Qiona garda le silence un long moment. Il sentait au fin fond de lui-même la présence de cet esprit qui le guidait, plus éloignée qu'elle n'avait jamais été depuis la première fois qu'elle s'était manifestée, alors qu'il était un enfant trop jeune pour parler.
- C'est ce que tu veux ? l'interrogea-t-elle enfin.
- Tu ne le feras pas. Même si je te le demande. C'est ça que tu souhaites. Que je te rejoigne. Tu ne vas rien faire pour empêcher ce qui se prépare.
À l'approche de sa proie, le chien se mit à donner de la voix, sur une intonation que l'extase rendait mélodieuse. Quelqu'un cria.
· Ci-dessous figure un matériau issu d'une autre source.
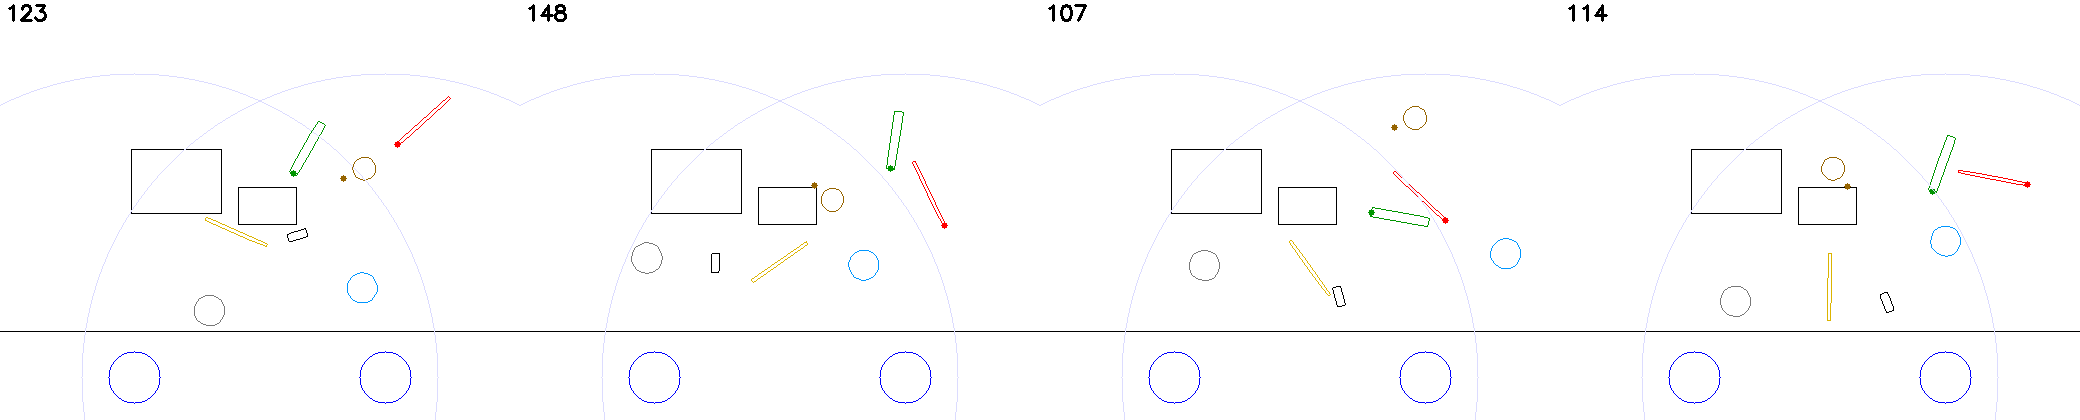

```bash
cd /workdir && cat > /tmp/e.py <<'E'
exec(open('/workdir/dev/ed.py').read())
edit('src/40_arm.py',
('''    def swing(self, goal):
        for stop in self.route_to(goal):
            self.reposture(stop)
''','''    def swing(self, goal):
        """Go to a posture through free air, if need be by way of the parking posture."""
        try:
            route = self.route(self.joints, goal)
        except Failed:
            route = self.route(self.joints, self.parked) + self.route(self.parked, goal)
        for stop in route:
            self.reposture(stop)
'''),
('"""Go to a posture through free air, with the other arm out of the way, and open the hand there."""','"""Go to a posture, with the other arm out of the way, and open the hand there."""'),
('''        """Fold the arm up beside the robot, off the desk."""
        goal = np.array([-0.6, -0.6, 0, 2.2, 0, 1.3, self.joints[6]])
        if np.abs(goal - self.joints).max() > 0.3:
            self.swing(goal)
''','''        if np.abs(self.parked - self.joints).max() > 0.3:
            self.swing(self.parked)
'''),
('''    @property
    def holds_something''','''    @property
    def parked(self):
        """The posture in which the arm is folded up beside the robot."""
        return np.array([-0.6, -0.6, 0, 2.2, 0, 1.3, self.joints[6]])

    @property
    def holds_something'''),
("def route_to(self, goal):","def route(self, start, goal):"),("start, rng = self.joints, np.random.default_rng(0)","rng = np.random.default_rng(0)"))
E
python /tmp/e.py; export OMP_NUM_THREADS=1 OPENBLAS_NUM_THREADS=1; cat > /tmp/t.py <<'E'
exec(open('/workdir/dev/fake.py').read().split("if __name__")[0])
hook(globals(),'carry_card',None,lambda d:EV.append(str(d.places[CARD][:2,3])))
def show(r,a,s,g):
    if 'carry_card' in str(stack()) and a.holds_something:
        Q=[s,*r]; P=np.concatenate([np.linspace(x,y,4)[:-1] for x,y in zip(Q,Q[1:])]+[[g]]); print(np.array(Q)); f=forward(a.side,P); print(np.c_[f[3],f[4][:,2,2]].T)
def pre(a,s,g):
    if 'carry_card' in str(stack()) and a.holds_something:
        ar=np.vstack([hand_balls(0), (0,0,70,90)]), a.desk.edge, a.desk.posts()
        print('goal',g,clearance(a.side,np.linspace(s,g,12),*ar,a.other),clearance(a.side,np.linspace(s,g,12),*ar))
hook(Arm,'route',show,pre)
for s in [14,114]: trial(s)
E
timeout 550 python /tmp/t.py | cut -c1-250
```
Qiona soupira, et il sentit ce bruit tournoyer telle une brise dans son esprit.
- Que veux-tu que je fasse ?
- Dans quelle direction est la sortie ? demanda-t-il.
De nouveau, le silence. Puis des cris.
- Par là, dit-elle.
Même sans la voir, il comprit laquelle elle désignait. Un ayami possédait présence et substance mais pas de forme, idée impossible à expliquer à toute autre personne qu'un chaman, mais aussi aisée à comprendre pour lui que le concept de ciel ou d'eau.
Il tourna à gauche et se mit à courir. Des branches cinglaient son visage ainsi que sa poitrine et ses bras nus, laissant des zébrures qui évoquaient les stigmates d'un flagellant. Lui aussi, songea-t-il, se les infligeait volontairement. Une partie de lui voulait arrêter. Baisser les bras. Accepter. Mais il ne pouvait pas. Il n'était pas prêt à renoncer à la vie. Les plus simples des plaisirs humains le séduisaient encore trop : des muffins anglais avec beurre et confiture de fraises au Talbot Café, au balcon du deuxième étage, à la table du fond sur la gauche, le soleil sur ses avant-bras, un roman policier abîmé dans une main, sa tasse de café dans l'autre, les gens qui hurlaient et riaient dans la rue animée au-dessous de lui. Des bêtises, rétorquerait une Qiona méprisante. Elle était jalouse, bien sûr, comme de tout ce qu'elle ne pouvait partager, tout ce qui le reliait à son corps. Il voulait la rejoindre, mais pas encore. Pas maintenant. Alors il courait.